Are we really going to deny families proper reward for their joint endeavours, which are in many instances what bind them together as a unit? My last example might cause some difficulties under the current rules and of course one might try to separate the land from the buildings, machinery and goodwill for the exercise, but to try to assess one person unequally when the other works equally hard seems nonsensical and out of touch.

The paper says that the income shifting legislation does not mean that businesses will have to maintain additional records, yet from the farm to the corner shop, one might think that timesheets would have to be completed to show the amount of work contributed by individual partners or directors. Without them there may be a large problem in that HMRC enquiries especially for the less well represented deem taxpayers guilty until proved innocent. Of course HMRC largely relies on professional advisers to do the self-assessment job for them, notwithstanding the relative contempt shown for these advisers and their conduct in the higher echelons of HMRC (and I have pretty much heard this attitude from the horse’s mouth).
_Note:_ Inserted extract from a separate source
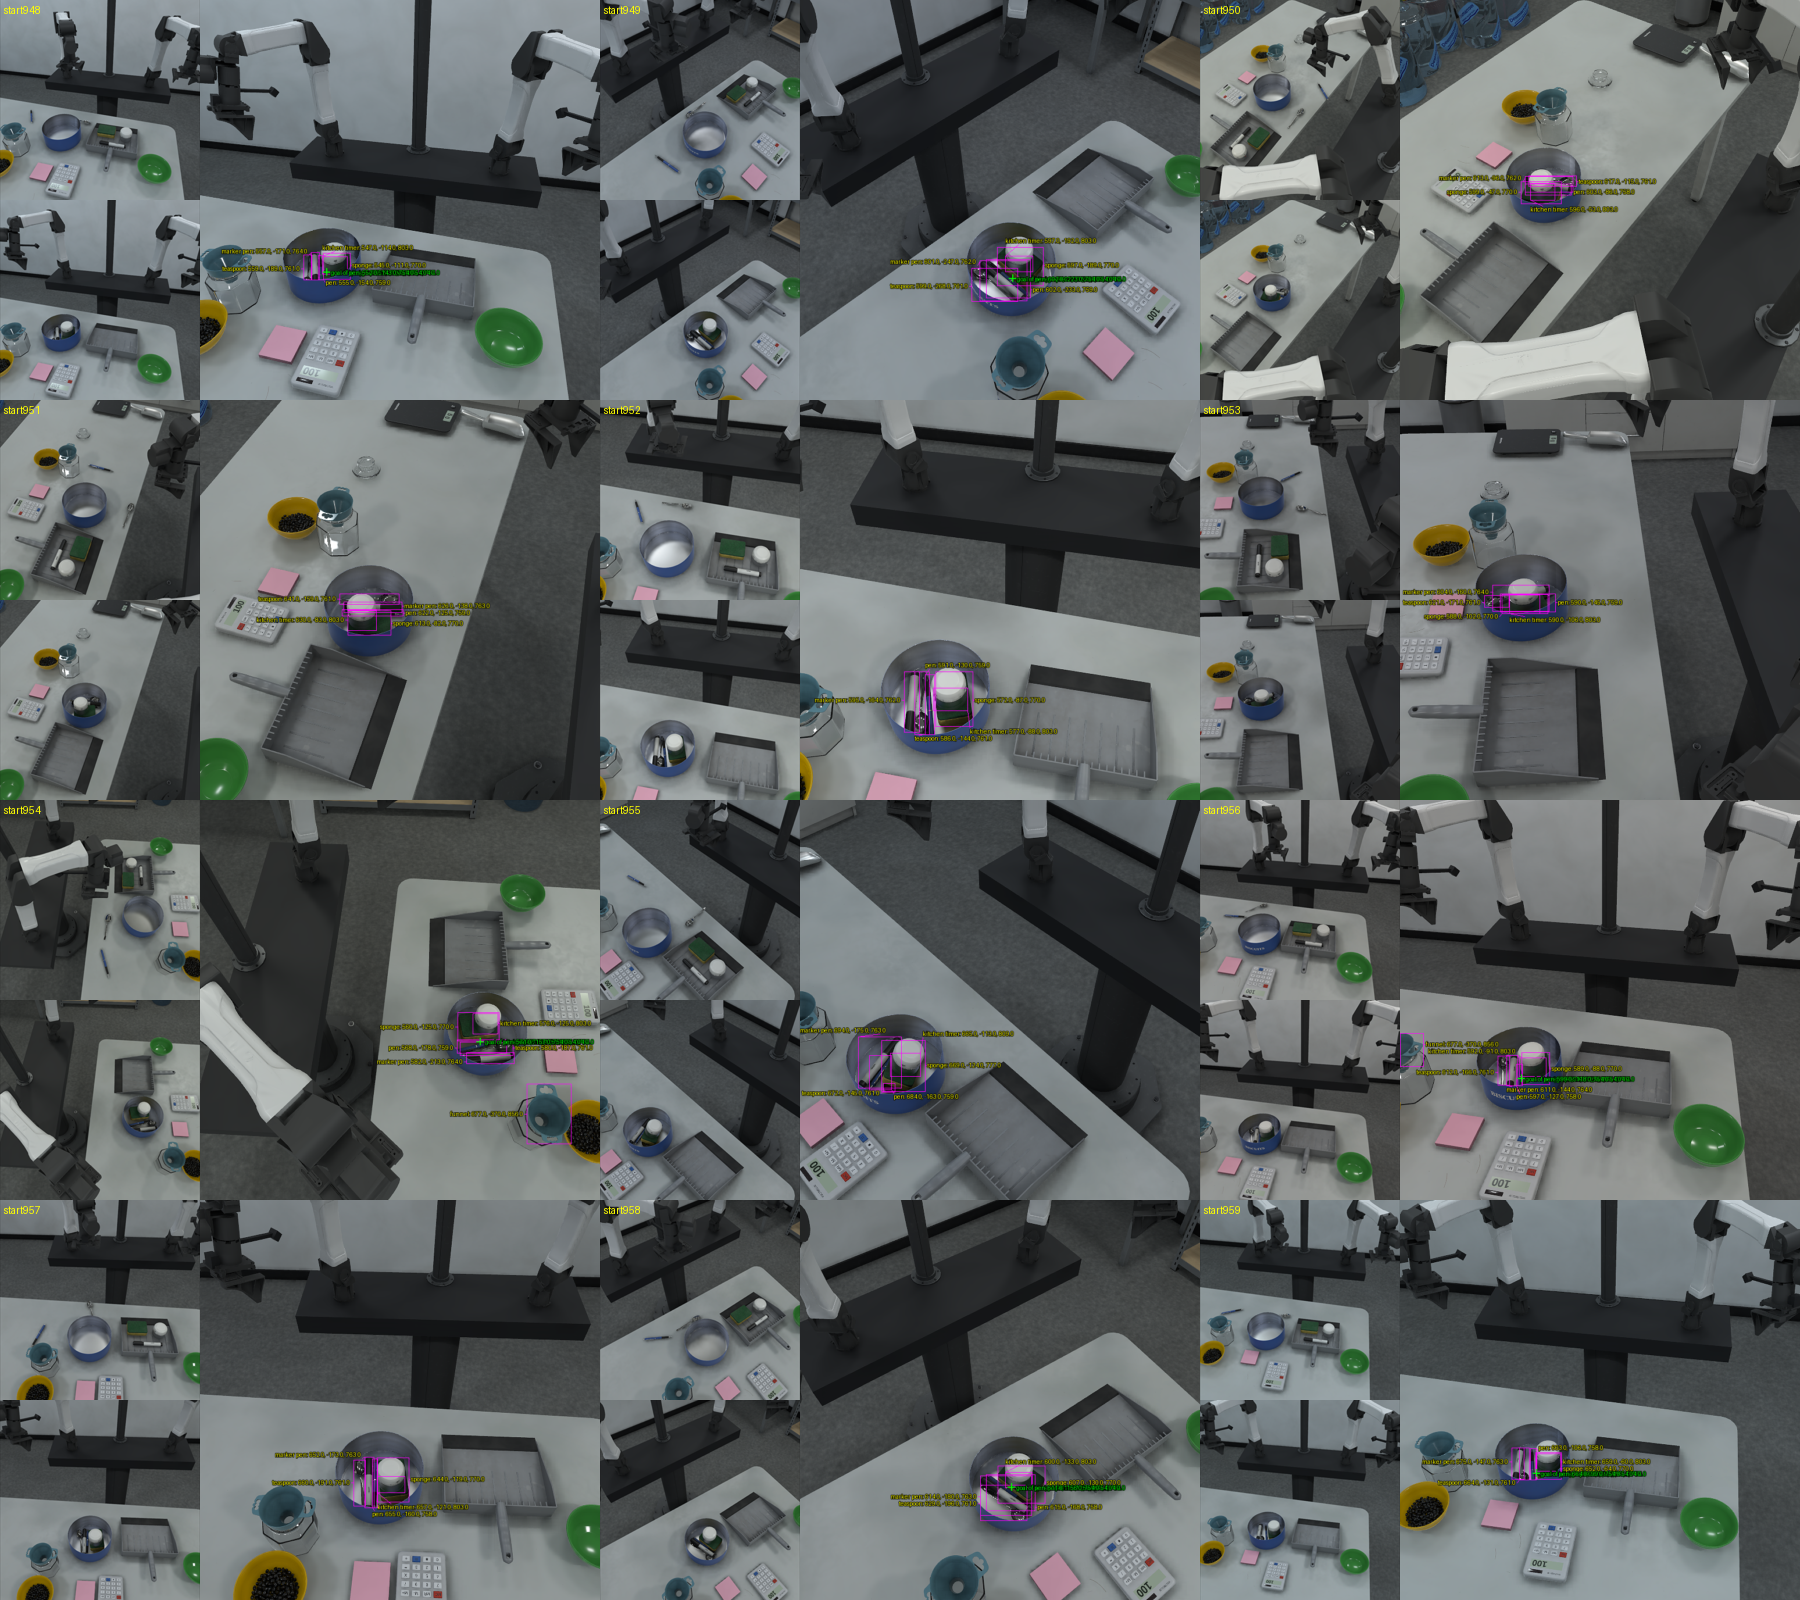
In reality professional advisers will be better placed to implement the new rules then HMRC, which will continue to bark up many wrong trees, and one really has to wonder whether their projected tax yields even if true will show the Treasury any profit given the costs of recovery if HMRC has any significant involvement through the enquiry system. The general cost assessment contains a number of arbitrary statements without justification of the basis. There is of course no talk of redistributing the presumed increased yield amongst other cash-strapped taxpayers.

The new raft of legislation will not be based on “fairness”, and “the right amount of tax”, two favourite Treasury mantras, or on preserving family unity and values. Rather we see old-fashioned paranoia exhibited by out of touch Civil Servants and politicians who have forgotten that what drives Britain, “the nation of shopkeepers” is a continuing sense of talent and entrepreneurship which is overlooked in the current climate of low taxes for big business only, and the Stalinist attempt to regulate the lives of every individual who dares to have expectations of rewards for their efforts.

Adam Smith would be sorry to discover that the Government is no longer influenced by shopkeepers. Indeed it has rather taken against them.